Paralelamente, Ema também reuniu uma representativa coleção de porcelana europeia, que abrange desde itens de colecionador, até peças de caráter sentimental – compradas em sua juventude¬ ou herdadas de sua mãe –, além dos serviços de uso efetivo nas festas e no dia a dia da casa. As peças de maior valor eram originalmente expostas em dois nichos no fundo da sala de jantar, cobertos por painéis de Mestre Valentim, enquanto as demais eram guardadas em um grande guarda-louças na passagem para a cozinha.

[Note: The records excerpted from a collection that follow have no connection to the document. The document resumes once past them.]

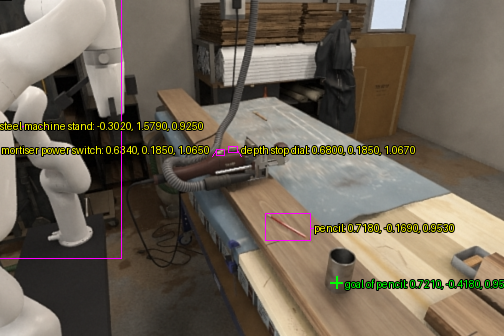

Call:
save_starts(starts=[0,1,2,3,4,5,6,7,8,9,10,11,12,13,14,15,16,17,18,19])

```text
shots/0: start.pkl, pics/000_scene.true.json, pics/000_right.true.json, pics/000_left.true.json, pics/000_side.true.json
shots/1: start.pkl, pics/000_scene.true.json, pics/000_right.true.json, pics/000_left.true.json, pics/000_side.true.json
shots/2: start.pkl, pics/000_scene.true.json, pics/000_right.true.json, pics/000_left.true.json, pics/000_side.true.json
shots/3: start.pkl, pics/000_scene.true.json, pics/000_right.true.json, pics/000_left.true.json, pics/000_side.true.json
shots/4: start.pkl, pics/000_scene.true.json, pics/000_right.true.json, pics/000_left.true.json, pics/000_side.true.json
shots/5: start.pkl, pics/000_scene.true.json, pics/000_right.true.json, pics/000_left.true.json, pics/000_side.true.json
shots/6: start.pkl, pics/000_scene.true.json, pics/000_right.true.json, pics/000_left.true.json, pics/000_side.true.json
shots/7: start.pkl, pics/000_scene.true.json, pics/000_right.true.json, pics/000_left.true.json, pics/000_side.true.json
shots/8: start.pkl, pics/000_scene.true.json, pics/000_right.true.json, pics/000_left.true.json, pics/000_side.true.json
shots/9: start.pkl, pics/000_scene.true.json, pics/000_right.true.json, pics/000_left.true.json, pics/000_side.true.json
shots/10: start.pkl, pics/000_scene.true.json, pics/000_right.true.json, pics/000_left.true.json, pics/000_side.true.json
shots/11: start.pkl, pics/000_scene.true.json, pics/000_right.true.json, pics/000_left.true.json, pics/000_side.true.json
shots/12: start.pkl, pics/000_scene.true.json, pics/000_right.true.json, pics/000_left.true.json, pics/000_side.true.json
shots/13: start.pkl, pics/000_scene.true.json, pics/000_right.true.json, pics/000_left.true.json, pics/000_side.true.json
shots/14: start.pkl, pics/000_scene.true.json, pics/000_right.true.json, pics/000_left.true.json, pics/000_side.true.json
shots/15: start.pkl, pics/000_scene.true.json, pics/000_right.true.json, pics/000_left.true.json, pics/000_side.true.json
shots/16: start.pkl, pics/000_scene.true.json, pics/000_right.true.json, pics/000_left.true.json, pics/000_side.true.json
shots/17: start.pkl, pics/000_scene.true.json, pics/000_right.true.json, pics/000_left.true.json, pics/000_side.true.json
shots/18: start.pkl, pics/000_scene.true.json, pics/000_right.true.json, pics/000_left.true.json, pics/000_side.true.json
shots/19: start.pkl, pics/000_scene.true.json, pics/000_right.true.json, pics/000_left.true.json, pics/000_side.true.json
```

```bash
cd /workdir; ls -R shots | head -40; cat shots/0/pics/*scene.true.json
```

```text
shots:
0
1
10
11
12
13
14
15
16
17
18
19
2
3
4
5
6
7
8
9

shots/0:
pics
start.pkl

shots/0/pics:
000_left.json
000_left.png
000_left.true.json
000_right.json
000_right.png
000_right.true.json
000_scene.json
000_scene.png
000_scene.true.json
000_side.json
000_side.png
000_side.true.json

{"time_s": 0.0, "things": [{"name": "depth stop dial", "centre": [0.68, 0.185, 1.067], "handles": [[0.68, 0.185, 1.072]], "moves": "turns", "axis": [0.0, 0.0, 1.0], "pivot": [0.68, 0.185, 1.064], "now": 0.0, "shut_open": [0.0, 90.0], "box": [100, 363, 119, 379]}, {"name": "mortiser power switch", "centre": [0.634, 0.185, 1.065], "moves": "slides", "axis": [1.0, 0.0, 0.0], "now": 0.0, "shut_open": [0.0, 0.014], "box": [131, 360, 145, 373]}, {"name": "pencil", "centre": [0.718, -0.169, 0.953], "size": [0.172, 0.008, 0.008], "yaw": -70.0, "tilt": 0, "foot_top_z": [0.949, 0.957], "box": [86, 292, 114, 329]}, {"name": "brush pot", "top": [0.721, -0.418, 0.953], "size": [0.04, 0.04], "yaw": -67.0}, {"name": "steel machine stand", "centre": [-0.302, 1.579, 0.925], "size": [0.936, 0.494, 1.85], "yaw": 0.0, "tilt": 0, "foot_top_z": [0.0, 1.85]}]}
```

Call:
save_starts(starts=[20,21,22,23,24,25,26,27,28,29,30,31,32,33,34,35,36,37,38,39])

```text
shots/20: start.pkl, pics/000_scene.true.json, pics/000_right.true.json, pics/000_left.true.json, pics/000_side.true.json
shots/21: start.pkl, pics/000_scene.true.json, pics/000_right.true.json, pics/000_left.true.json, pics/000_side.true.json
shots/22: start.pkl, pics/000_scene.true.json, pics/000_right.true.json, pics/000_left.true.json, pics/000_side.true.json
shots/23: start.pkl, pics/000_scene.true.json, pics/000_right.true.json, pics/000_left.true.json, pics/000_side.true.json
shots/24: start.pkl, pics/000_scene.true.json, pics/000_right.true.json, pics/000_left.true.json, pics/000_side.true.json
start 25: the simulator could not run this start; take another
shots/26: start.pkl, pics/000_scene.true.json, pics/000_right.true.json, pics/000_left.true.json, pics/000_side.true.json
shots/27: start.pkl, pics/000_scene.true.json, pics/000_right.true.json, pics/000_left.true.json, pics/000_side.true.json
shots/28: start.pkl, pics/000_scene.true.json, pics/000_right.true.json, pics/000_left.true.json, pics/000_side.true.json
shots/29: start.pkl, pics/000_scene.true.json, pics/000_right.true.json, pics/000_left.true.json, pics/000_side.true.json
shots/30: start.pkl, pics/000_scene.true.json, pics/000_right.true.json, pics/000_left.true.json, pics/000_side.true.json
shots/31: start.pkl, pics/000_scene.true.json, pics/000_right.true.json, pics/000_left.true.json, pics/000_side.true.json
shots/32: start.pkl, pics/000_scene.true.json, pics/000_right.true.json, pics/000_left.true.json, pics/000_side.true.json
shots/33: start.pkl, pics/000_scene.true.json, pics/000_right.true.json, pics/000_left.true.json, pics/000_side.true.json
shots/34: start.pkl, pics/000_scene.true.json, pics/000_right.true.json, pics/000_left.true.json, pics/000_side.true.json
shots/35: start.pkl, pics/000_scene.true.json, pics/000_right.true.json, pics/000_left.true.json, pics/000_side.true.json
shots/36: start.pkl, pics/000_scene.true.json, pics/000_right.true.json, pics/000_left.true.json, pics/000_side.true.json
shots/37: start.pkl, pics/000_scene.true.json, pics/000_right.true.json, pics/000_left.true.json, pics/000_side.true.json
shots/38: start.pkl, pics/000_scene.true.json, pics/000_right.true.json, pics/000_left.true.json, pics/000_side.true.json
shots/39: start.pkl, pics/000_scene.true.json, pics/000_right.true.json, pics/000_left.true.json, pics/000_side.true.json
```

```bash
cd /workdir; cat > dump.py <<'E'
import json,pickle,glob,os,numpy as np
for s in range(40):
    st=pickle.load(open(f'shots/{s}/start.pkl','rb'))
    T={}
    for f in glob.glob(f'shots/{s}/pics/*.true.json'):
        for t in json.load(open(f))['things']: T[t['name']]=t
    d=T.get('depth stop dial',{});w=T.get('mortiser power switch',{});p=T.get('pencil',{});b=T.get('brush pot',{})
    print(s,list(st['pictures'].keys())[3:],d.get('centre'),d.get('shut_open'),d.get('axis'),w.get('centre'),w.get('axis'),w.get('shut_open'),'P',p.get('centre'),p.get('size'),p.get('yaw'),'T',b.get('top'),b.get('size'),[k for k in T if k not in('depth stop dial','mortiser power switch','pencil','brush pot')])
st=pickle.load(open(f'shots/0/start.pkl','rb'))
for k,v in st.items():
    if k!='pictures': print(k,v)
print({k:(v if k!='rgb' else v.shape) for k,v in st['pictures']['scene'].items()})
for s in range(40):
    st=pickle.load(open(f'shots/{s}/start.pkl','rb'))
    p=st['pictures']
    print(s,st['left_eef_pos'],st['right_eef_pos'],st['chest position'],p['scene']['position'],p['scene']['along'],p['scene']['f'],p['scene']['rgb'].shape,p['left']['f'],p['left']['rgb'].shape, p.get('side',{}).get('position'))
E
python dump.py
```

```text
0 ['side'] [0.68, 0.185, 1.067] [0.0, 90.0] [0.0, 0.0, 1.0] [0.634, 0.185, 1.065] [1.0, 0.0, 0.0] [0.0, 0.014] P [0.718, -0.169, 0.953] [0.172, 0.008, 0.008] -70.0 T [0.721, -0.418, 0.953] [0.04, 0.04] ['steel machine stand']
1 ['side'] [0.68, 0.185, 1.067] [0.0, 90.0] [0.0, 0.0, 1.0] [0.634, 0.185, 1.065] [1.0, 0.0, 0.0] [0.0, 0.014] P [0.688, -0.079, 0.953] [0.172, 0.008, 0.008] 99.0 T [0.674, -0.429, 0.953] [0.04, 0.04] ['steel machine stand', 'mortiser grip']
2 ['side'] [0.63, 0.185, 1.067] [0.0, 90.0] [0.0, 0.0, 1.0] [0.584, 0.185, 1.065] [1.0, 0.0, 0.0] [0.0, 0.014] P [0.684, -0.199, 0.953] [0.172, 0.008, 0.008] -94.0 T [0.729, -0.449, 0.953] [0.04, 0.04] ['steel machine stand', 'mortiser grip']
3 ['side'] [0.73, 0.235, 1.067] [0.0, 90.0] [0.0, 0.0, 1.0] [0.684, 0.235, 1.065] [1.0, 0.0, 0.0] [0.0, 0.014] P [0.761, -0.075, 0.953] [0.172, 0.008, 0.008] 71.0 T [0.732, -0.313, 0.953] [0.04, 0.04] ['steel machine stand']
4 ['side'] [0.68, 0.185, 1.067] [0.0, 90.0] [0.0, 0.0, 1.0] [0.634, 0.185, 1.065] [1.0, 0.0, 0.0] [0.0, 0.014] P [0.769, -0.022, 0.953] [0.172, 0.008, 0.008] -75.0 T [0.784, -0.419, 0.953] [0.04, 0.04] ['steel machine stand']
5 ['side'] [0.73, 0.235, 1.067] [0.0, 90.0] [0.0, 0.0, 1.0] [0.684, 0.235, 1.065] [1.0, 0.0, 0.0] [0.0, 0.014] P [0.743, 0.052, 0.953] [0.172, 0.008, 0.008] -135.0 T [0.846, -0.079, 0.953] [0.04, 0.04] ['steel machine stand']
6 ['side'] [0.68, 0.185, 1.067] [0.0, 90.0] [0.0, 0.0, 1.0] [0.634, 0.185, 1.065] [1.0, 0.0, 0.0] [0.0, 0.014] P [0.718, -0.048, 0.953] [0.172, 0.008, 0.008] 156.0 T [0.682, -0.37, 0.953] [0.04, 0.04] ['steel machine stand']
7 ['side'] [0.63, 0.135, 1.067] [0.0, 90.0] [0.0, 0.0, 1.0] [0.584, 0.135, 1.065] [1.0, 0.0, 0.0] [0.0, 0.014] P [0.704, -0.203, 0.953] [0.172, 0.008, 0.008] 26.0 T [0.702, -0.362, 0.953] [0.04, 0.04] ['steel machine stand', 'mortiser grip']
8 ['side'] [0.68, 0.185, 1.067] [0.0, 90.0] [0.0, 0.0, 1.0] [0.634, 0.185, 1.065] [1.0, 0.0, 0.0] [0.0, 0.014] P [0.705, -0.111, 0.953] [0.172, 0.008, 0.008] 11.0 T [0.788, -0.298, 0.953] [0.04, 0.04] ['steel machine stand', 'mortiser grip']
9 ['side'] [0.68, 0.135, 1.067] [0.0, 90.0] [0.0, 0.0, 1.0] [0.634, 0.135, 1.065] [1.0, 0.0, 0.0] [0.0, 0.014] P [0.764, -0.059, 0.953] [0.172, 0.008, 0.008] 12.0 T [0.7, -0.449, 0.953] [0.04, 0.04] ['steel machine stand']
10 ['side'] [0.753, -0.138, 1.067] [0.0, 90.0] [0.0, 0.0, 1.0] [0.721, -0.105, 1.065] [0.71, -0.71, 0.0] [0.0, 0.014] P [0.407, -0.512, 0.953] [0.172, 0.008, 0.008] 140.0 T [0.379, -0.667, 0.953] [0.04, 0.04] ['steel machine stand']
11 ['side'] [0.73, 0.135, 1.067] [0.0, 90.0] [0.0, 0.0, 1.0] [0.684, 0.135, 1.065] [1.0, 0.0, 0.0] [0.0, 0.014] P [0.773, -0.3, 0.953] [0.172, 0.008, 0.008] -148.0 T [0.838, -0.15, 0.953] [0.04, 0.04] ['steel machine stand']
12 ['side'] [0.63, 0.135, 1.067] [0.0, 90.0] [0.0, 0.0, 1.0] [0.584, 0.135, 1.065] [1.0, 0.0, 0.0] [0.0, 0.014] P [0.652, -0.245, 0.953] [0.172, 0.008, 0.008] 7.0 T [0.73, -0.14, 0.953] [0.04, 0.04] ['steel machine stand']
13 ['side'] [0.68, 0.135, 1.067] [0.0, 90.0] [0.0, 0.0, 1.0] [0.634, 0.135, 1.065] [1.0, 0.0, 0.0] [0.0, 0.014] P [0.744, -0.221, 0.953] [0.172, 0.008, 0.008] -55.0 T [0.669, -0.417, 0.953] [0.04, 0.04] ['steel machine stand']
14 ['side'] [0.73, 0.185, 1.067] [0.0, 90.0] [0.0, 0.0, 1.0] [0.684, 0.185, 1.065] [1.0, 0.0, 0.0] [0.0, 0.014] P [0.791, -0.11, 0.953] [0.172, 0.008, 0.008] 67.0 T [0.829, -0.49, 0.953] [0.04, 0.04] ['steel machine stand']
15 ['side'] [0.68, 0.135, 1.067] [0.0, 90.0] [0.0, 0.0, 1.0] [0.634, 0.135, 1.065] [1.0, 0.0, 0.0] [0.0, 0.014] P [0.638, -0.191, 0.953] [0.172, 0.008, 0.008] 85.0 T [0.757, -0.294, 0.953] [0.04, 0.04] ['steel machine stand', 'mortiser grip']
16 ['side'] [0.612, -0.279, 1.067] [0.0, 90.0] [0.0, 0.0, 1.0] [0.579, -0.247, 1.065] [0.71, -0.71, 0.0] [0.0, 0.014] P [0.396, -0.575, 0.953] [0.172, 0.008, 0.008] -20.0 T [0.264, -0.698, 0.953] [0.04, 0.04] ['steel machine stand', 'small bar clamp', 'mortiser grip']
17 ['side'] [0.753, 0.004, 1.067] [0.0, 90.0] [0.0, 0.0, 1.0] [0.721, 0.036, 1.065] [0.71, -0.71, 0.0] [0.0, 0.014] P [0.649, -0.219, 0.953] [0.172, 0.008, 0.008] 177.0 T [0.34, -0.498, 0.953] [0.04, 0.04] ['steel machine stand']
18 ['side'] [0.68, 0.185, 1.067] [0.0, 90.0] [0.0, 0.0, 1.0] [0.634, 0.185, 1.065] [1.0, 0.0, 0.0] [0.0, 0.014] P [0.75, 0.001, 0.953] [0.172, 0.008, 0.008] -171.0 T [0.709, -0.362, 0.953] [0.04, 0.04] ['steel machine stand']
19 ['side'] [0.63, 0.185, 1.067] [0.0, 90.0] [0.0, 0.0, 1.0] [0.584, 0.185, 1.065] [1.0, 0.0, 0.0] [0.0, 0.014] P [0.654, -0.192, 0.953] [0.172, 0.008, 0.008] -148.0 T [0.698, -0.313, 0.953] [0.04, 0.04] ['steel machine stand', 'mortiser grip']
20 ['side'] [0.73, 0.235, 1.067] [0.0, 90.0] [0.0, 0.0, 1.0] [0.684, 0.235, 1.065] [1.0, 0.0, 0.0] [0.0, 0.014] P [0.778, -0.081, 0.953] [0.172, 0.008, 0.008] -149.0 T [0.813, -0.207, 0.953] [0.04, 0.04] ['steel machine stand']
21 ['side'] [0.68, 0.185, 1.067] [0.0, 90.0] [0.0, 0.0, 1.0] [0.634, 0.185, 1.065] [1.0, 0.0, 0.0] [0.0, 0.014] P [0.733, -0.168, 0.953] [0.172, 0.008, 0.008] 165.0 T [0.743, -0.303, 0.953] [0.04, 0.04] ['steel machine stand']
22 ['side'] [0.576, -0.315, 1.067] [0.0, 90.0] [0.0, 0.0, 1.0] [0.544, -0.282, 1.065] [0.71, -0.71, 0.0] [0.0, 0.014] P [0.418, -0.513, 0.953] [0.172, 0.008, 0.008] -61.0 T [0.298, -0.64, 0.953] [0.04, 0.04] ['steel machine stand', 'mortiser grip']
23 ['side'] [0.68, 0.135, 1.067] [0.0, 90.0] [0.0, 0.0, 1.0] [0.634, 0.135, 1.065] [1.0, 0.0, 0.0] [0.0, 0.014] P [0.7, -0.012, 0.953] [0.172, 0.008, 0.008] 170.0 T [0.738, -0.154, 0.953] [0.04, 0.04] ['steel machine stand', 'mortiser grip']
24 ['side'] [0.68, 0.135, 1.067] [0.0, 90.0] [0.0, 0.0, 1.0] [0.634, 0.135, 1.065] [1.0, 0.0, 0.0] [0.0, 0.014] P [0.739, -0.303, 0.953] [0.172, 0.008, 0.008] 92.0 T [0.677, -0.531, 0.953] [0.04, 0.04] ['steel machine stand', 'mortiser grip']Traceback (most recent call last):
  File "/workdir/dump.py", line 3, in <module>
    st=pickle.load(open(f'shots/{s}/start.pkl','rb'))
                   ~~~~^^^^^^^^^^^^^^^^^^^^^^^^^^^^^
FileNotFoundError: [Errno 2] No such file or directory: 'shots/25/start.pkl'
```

A Fundação Ema Klabin está localizada na Rua Portugal, 43 – Jardim Europa. São Paulo/SP.

Fonte: Fundação Ema Klabin

Que tal conhecer mais de perto e de forma interativa a Baía de Guanabara, no Rio de Janeiro?! Essa experiência incrível quem apresenta ao público é o Museu do Amanhã, que explora as oportunidades e os desafios que a humanidade terá de enfrentar nas próximas décadas a partir das perspectivas da sustentabilidade e da convivência.

Por meio de um totem interativo, o visitante poderá conhecer um conteúdo exclusivo sobre a Baía de Guanabara e seus futuros possíveis, e ainda cases de mais quatro baías – Sydney (Austrália), Tóquio (Japão), Chesapeake (Estados Unidos) e Jacarta (Indonésia) –, cada uma localizada em um continente diferente.

A nova experiência abordará características e realidade de cada baía, aspectos de biodiversidade, economia, aquicultura, pesca, situação de saneamento e ações de despoluição adotadas por cada local.

No “Jogo do Boto-Cinza”, o visitante poderá conhecer mais sobre a Baía de Guanabara conduzindo um ilustre morador de seu ecossistema até um grupo de animais da mesma espécie. Mamífero que nasce e passa a vida inteira na baía, o boto-cinza é o símbolo de uma Guanabara que ainda resiste. Da população de mais de mil indivíduos na década de 1970, hoje restam pouco mais de 20 golfinhos, que estão estampados no brasão da cidade do Rio de Janeiro.

Programe-se! O Museu do Amanhã está localizado na Praça Mauá, 1 – Centro. Rio de Janeiro, RJ.